We note that the bottom of the model domain was the top of the Corcoran
clay. Salt inflows occur by infiltration of irrigation water and
rainfall (Fig. 2C), whereas salts may leave the system by the drainage system, groundwater pumping above the Corcoran clay, deep groundwater
percolation through the Corcoran clay, and lateral groundwater flows toward the San Joaquin Valley trough (Fig. 2D). Moreover, much salt is produced by the net dissolution of gypsum (Fig. 2C). When analyzing the simulated annual total salt flows of the study area (Fig. 4B),
the combined net influx was ≈0.3–0.4 million tons (Mton)/yr during the
1950s and 1960s, resulting in an increase in salt storage over time.
However, although annual salt accumulations fluctuated later, depending
on irrigation water quantity and quality and drought, the average net
salt accumulation of the simulated domain appears to be near zero after
1970. The simulated cumulative change in salt storage over the 57-year
simulation period (Fig. 4B) shows that a pseudoequilibrium developed after 1970, with a total net salt increase between 8 and 10 Mton since 1940. For
example, in 1997, the salt input and output values were the same (Fig. 2 C and D),
when the total salt input by irrigation water (0.23 Mton) was equal to
salt removal by seepage through the Corcoran clay (0.12 Mton) and
lateral groundwater flows toward the San Joaquin Valley trough along
the eastern domain boundary (0.11 Mton). This equilibrium occurred
despite the fact that much more water entered the study area by
irrigation than was removed by vertical, lateral, and drainage flows (Fig. 2 A and B).
Such pseudoequilibrium in salt storage can only occur if the salinity
of the water inputs is much lower than that of the outputs. Indeed,
simulations confirmed it to be the case. Although the salt-balance
results indicate that crop productivity can be maintained,
sustainability is threatened in two ways. First, the storage of
dissolved salts has increased continuously since 1945 at an average
rate of ≈0.5 Mton/yr (Fig. 4B) due to gypsum dissolution (Fig. 2C).
Second, the simulations also showed that the deeper aquifers below the
Corcoran clay accumulate salt, thereby degrading deep groundwater
quality. By using 1997 again as an example, flow through the Corcoran
clay at a rate of 80 million m3/yr (Fig. 2B)

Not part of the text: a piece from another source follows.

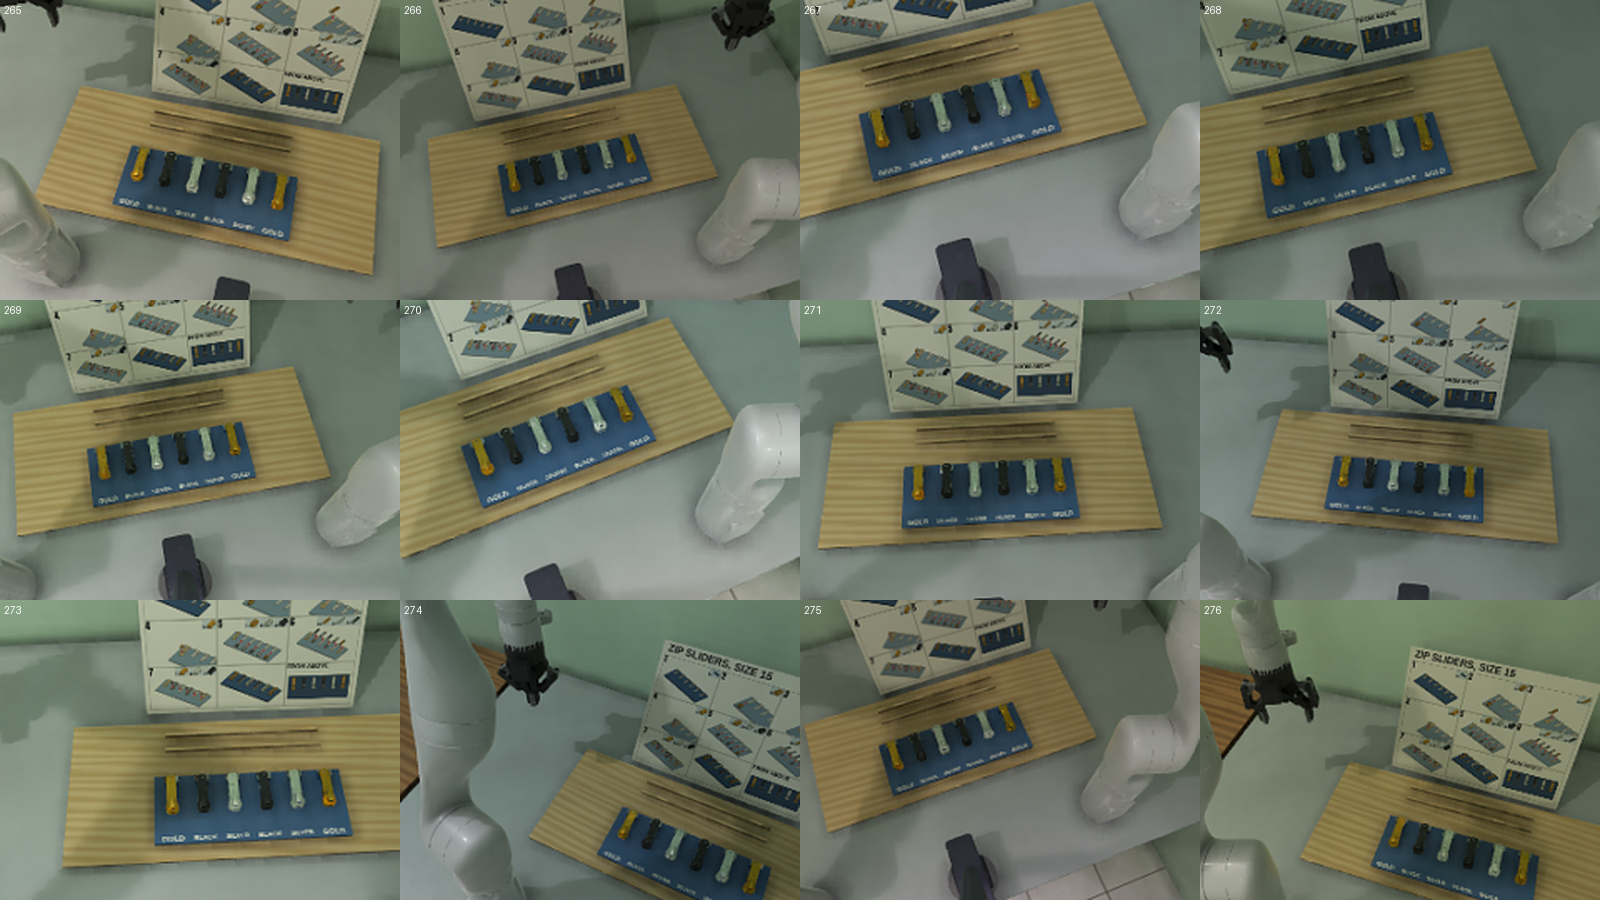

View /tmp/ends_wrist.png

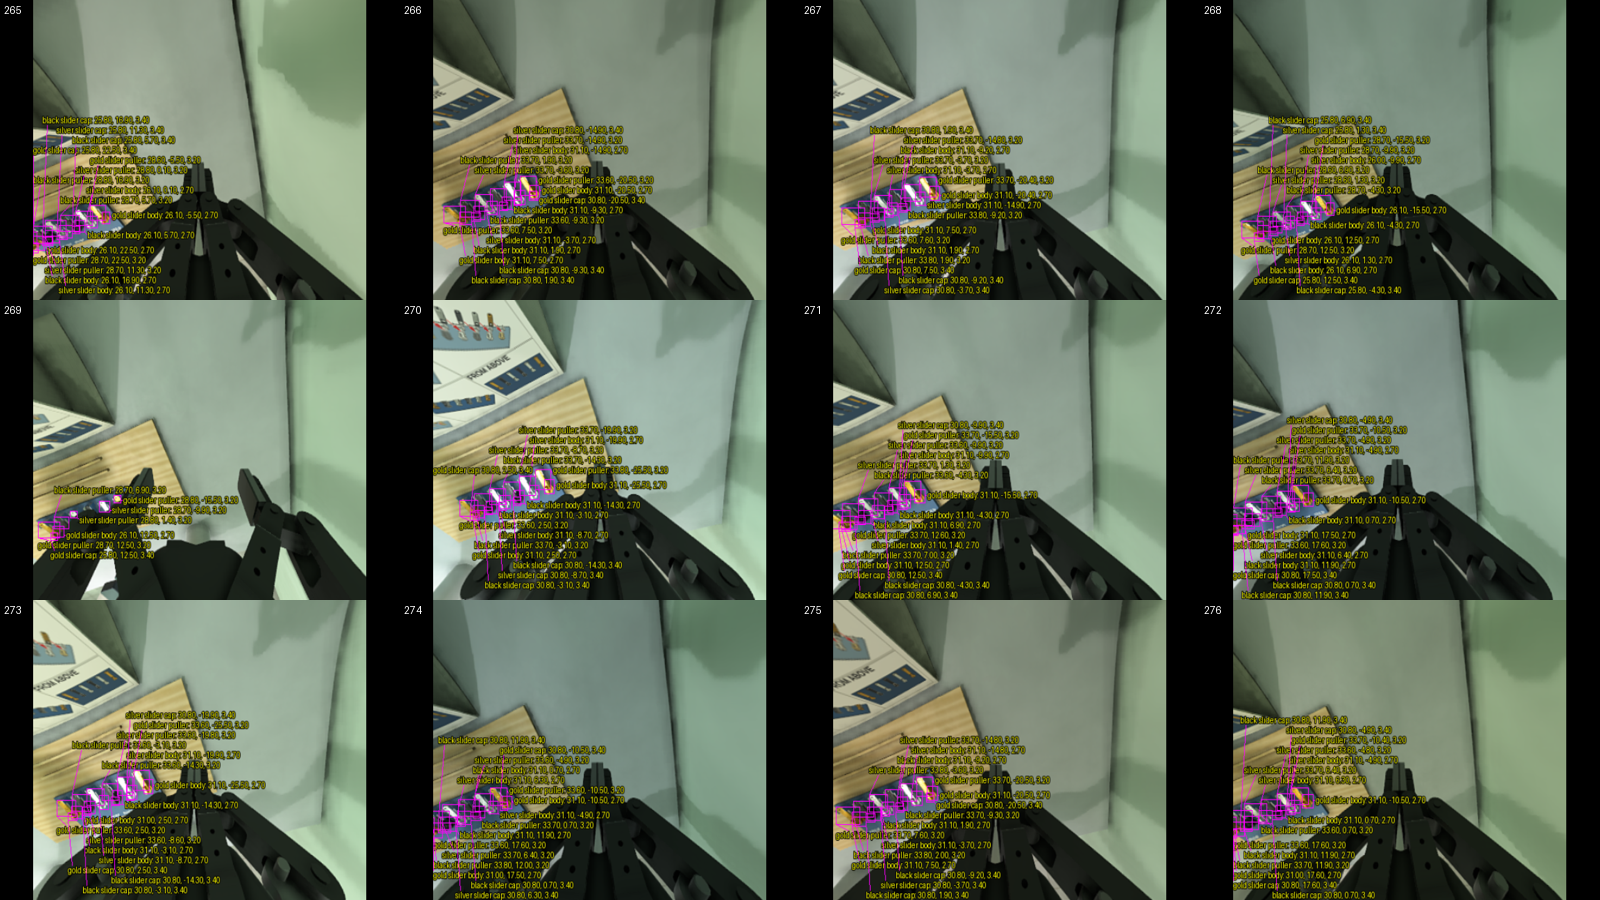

with a salt load of 0.12 Mton corresponds to an average salt
concentration of 1,150 mg/liter (ppm) of the groundwater percolating
through the Corcoran clay into the deeper groundwater. This process of
salinization of the deeper groundwater bodies may take many decades or
longer (26), thus making the deeper groundwater less suitable for drinking or irrigation water purposes and putting the sustainability
of current irrigation practices into question. Indications (27) are that reversal of this process by reducing salt loads in the future may take even longer, because of diffusion control
of low-permeable finer-grained aquifer materials.
conclude that the salinization issues are critical to the
sustainability of irrigated agriculture in the San Joaquin Valley and
similarly probably to many other areas of the world with relatively
closed groundwater systems. Our detailed historic simulations of soil
and groundwater salinity in the San Joaquin Valley suggest that
irrigation may not be sustainable. Future work should assess the
robustness of these conclusions by means of a parameter sensitivity
analysis and further field testing of the model simulations (see Supporting Text for further discussion). Although not considered in this study, accumulation of boron and selenium in soils of the San Joaquin
Valley pose an additional threat to the sustainability of agriculture (28, 29).